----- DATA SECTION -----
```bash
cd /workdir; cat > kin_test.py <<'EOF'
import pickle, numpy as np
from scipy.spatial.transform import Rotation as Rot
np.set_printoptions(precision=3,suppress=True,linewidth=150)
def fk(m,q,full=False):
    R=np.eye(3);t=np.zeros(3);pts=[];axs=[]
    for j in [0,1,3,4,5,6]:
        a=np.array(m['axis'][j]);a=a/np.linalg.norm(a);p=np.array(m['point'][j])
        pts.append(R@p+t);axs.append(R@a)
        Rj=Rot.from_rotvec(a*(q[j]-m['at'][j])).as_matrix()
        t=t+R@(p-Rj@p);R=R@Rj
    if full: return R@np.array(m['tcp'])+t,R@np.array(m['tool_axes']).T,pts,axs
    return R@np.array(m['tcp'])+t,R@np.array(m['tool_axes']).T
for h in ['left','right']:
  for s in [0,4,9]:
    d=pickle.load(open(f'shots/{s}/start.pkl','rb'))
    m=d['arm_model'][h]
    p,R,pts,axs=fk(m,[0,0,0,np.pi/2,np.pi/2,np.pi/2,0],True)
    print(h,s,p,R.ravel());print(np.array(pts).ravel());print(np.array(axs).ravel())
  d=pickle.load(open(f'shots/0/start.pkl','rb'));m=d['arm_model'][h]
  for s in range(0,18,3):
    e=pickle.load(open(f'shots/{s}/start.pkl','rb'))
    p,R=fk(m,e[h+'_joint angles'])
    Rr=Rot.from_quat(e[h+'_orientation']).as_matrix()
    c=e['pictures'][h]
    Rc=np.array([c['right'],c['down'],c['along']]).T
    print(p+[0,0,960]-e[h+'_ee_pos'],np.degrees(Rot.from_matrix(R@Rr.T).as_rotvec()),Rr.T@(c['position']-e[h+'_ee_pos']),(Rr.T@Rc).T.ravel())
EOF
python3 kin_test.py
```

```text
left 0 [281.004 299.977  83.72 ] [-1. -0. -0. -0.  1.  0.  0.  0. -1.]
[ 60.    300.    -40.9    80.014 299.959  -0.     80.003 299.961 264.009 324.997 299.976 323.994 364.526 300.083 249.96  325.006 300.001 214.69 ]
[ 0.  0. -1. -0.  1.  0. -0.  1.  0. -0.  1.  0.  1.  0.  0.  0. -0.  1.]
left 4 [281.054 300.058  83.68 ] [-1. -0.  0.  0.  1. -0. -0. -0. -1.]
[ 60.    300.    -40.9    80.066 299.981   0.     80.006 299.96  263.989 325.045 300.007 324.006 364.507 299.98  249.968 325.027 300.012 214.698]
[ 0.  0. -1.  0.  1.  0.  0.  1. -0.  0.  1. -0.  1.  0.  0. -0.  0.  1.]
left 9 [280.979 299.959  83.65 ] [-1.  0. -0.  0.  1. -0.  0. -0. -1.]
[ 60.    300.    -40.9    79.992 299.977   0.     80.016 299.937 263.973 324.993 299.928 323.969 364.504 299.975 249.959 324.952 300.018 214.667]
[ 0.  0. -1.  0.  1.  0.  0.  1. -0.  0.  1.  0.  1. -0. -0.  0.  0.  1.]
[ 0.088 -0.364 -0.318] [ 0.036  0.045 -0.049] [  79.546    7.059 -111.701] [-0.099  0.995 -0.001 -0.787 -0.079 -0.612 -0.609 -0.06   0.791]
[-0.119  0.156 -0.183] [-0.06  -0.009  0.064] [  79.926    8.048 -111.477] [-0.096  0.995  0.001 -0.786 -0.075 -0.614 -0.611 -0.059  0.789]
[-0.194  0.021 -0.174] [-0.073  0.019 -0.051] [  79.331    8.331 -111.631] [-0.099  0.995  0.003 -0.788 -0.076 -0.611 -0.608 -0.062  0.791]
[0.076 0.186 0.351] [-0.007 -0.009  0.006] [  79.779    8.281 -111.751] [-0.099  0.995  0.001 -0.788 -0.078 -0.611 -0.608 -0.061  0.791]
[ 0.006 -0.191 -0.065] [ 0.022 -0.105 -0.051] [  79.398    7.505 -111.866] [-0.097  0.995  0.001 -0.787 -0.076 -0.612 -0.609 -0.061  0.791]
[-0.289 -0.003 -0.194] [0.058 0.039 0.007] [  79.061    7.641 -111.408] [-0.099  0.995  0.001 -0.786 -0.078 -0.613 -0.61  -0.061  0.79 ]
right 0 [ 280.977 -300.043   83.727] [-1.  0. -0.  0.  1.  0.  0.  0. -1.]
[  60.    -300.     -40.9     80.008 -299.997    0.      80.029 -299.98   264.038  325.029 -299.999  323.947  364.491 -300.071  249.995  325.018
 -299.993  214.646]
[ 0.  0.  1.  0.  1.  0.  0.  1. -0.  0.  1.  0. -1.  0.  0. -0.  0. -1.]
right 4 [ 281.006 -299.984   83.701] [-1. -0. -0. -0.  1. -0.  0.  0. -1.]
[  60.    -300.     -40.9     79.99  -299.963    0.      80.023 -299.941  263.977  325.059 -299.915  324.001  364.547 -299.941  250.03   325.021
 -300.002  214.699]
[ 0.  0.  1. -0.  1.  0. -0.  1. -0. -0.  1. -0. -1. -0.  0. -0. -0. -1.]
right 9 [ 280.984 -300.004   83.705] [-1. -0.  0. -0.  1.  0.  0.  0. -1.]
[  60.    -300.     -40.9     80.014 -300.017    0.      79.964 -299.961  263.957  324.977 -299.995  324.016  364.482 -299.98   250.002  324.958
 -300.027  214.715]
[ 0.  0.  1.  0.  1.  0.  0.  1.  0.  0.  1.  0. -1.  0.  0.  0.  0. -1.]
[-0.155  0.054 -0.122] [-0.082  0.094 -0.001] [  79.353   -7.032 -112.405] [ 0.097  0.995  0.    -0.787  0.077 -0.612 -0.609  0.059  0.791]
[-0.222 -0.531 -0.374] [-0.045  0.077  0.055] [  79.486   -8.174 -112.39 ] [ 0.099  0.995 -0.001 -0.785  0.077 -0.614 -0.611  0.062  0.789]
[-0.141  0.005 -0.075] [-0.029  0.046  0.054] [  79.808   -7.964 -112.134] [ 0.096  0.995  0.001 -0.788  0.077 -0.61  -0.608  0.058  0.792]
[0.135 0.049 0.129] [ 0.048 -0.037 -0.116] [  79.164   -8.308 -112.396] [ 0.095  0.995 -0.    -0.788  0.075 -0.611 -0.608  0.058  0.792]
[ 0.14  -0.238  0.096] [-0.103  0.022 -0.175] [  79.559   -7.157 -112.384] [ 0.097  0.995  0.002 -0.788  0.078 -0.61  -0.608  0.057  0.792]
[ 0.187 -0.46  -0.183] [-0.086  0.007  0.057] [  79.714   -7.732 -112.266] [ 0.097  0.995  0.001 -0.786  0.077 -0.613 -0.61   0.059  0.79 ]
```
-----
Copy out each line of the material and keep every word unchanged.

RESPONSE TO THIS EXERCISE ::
```bash
cd /workdir; cat > kin_test.py <<'EOF'
import pickle, numpy as np
from scipy.spatial.transform import Rotation as Rot
np.set_printoptions(precision=3,suppress=True,linewidth=150)
def fk(m,q,full=False):
    R=np.eye(3);t=np.zeros(3);pts=[];axs=[]
    for j in [0,1,3,4,5,6]:
        a=np.array(m['axis'][j]);a=a/np.linalg.norm(a);p=np.array(m['point'][j])
        pts.append(R@p+t);axs.append(R@a)
        Rj=Rot.from_rotvec(a*(q[j]-m['at'][j])).as_matrix()
        t=t+R@(p-Rj@p);R=R@Rj
    if full: return R@np.array(m['tcp'])+t,R@np.array(m['tool_axes']).T,pts,axs
    return R@np.array(m['tcp'])+t,R@np.array(m['tool_axes']).T
for h in ['left','right']:
  for s in [0,4,9]:
    d=pickle.load(open(f'shots/{s}/start.pkl','rb'))
    m=d['arm_model'][h]
    p,R,pts,axs=fk(m,[0,0,0,np.pi/2,np.pi/2,np.pi/2,0],True)
    print(h,s,p,R.ravel());print(np.array(pts).ravel());print(np.array(axs).ravel())
  d=pickle.load(open(f'shots/0/start.pkl','rb'));m=d['arm_model'][h]
  for s in range(0,18,3):
    e=pickle.load(open(f'shots/{s}/start.pkl','rb'))
    p,R=fk(m,e[h+'_joint angles'])
    Rr=Rot.from_quat(e[h+'_orientation']).as_matrix()
    c=e['pictures'][h]
    Rc=np.array([c['right'],c['down'],c['along']]).T
    print(p+[0,0,960]-e[h+'_ee_pos'],np.degrees(Rot.from_matrix(R@Rr.T).as_rotvec()),Rr.T@(c['position']-e[h+'_ee_pos']),(Rr.T@Rc).T.ravel())
EOF
python3 kin_test.py
```

```text
left 0 [281.004 299.977  83.72 ] [-1. -0. -0. -0.  1.  0.  0.  0. -1.]
[ 60.    300.    -40.9    80.014 299.959  -0.     80.003 299.961 264.009 324.997 299.976 323.994 364.526 300.083 249.96  325.006 300.001 214.69 ]
[ 0.  0. -1. -0.  1.  0. -0.  1.  0. -0.  1.  0.  1.  0.  0.  0. -0.  1.]
left 4 [281.054 300.058  83.68 ] [-1. -0.  0.  0.  1. -0. -0. -0. -1.]
[ 60.    300.    -40.9    80.066 299.981   0.     80.006 299.96  263.989 325.045 300.007 324.006 364.507 299.98  249.968 325.027 300.012 214.698]
[ 0.  0. -1.  0.  1.  0.  0.  1. -0.  0.  1. -0.  1.  0.  0. -0.  0.  1.]
left 9 [280.979 299.959  83.65 ] [-1.  0. -0.  0.  1. -0.  0. -0. -1.]
[ 60.    300.    -40.9    79.992 299.977   0.     80.016 299.937 263.973 324.993 299.928 323.969 364.504 299.975 249.959 324.952 300.018 214.667]
[ 0.  0. -1.  0.  1.  0.  0.  1. -0.  0.  1.  0.  1. -0. -0.  0.  0.  1.]
[ 0.088 -0.364 -0.318] [ 0.036  0.045 -0.049] [  79.546    7.059 -111.701] [-0.099  0.995 -0.001 -0.787 -0.079 -0.612 -0.609 -0.06   0.791]
[-0.119  0.156 -0.183] [-0.06  -0.009  0.064] [  79.926    8.048 -111.477] [-0.096  0.995  0.001 -0.786 -0.075 -0.614 -0.611 -0.059  0.789]
[-0.194  0.021 -0.174] [-0.073  0.019 -0.051] [  79.331    8.331 -111.631] [-0.099  0.995  0.003 -0.788 -0.076 -0.611 -0.608 -0.062  0.791]
[0.076 0.186 0.351] [-0.007 -0.009  0.006] [  79.779    8.281 -111.751] [-0.099  0.995  0.001 -0.788 -0.078 -0.611 -0.608 -0.061  0.791]
[ 0.006 -0.191 -0.065] [ 0.022 -0.105 -0.051] [  79.398    7.505 -111.866] [-0.097  0.995  0.001 -0.787 -0.076 -0.612 -0.609 -0.061  0.791]
[-0.289 -0.003 -0.194] [0.058 0.039 0.007] [  79.061    7.641 -111.408] [-0.099  0.995  0.001 -0.786 -0.078 -0.613 -0.61  -0.061  0.79 ]
right 0 [ 280.977 -300.043   83.727] [-1.  0. -0.  0.  1.  0.  0.  0. -1.]
[  60.    -300.     -40.9     80.008 -299.997    0.      80.029 -299.98   264.038  325.029 -299.999  323.947  364.491 -300.071  249.995  325.018
 -299.993  214.646]
[ 0.  0.  1.  0.  1.  0.  0.  1. -0.  0.  1.  0. -1.  0.  0. -0.  0. -1.]
right 4 [ 281.006 -299.984   83.701] [-1. -0. -0. -0.  1. -0.  0.  0. -1.]
[  60.    -300.     -40.9     79.99  -299.963    0.      80.023 -299.941  263.977  325.059 -299.915  324.001  364.547 -299.941  250.03   325.021
 -300.002  214.699]
[ 0.  0.  1. -0.  1.  0. -0.  1. -0. -0.  1. -0. -1. -0.  0. -0. -0. -1.]
right 9 [ 280.984 -300.004   83.705] [-1. -0.  0. -0.  1.  0.  0.  0. -1.]
[  60.    -300.     -40.9     80.014 -300.017    0.      79.964 -299.961  263.957  324.977 -299.995  324.016  364.482 -299.98   250.002  324.958
 -300.027  214.715]
[ 0.  0.  1.  0.  1.  0.  0.  1.  0.  0.  1.  0. -1.  0.  0.  0.  0. -1.]
[-0.155  0.054 -0.122] [-0.082  0.094 -0.001] [  79.353   -7.032 -112.405] [ 0.097  0.995  0.    -0.787  0.077 -0.612 -0.609  0.059  0.791]
[-0.222 -0.531 -0.374] [-0.045  0.077  0.055] [  79.486   -8.174 -112.39 ] [ 0.099  0.995 -0.001 -0.785  0.077 -0.614 -0.611  0.062  0.789]
[-0.141  0.005 -0.075] [-0.029  0.046  0.054] [  79.808   -7.964 -112.134] [ 0.096  0.995  0.001 -0.788  0.077 -0.61  -0.608  0.058  0.792]
[0.135 0.049 0.129] [ 0.048 -0.037 -0.116] [  79.164   -8.308 -112.396] [ 0.095  0.995 -0.    -0.788  0.075 -0.611 -0.608  0.058  0.792]
[ 0.14  -0.238  0.096] [-0.103  0.022 -0.175] [  79.559   -7.157 -112.384] [ 0.097  0.995  0.002 -0.788  0.078 -0.61  -0.608  0.057  0.792]
[ 0.187 -0.46  -0.183] [-0.086  0.007  0.057] [  79.714   -7.732 -112.266] [ 0.097  0.995  0.001 -0.786  0.077 -0.613 -0.61   0.059  0.79 ]
```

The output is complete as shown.